Comparison of Cl−-absorption in the intestine of the seawater- and freshwater-adapted eel, Anguilla anguilla: Evidence for the presence of an Na-K-Cl cotransport system on the luminal membrane of the enterocyte
Abstract
The mechanism(s) of absorption of chloride ions (Cl-absorption), as measured by the short-circuit current (Isc, μA·cm−2), was investigated in the intestinal middle part of the seawater-(SW) and the freshwater-(FW) adapted eel. Tissues, mounted in an Ussing chamber and continuously perfused by gravity flow on both sides with 20 mM HCO3− - 1% CO2 Ringer's solution at pH 8.0, developed a serosa-negative transepithelial voltage (Vt, mV) and an Isc that were both lower in FW-adapted than in SW-adapted eels.
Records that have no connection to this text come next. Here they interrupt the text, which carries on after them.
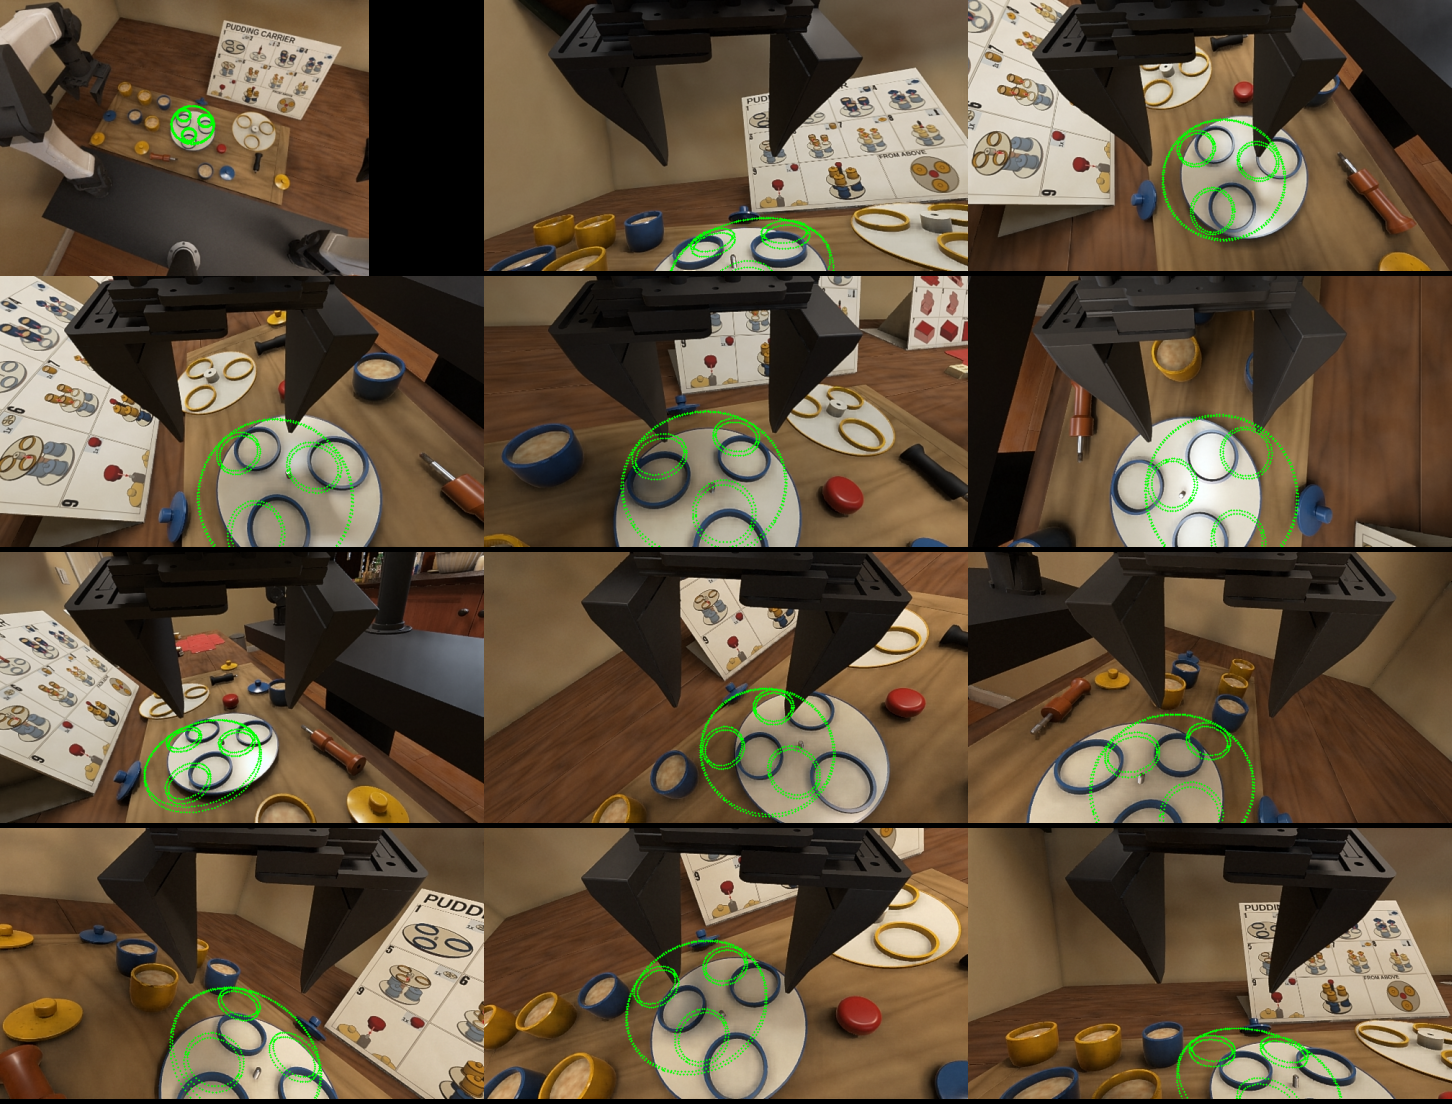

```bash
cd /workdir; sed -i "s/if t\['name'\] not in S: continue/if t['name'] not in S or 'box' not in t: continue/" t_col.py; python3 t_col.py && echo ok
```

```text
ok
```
Bilateral removal of Na+ or Cl− from the bathing solutions reduced both electrical variables to zero. Removal of K+ from or addition of Ba2+ (1 mM) to the luminal bath markedly decreased Isc and Vt. When a K+-free plus Ba2+-containing solution perfused the lumen, Isc and Vt were almost completely abolished. Luminal bumetanide (10−5 M), an inhibitor of Na+-K+-2Cl− cotransport, reduced Isc and Vt by about 90% in a few minutes.
Amiloride (10−3 M) and DIDS (4,4′-diisothiocyanostilbene-2,2-disulphonic acid; 10−4 M), inhibitors of Na+/H+ and Cl−/HCO3− exchangers, and hydrochlorothiazide (10−4 M), an inhibitor of the Na-Cl symport, had no effect on Isc and Vt when added luminally. Serosal ouabain (10−3 M) abolished Isc and Vt in about 30 min. All the above experimental manoeuvres led to similar results in both SW-adapted and FW-adapted eels.
The data suggest that in the intestine of both SW and FW eels, Cl−-absorption is mediated by a luminally located neutral Na+-K+-2Cl− cotransport system. The basolaterally located Na+, K+-ATPase, by generating an inwardly directed electrochemical gradient for Na+, provides the driving force for the active accumulation of Cl− by the electroneutral cotransporter. The K+ accumulated is refluxed by a Ba2+-inhibitable luminal K+ conductance. © 1992 Wiley-Liss, Inc.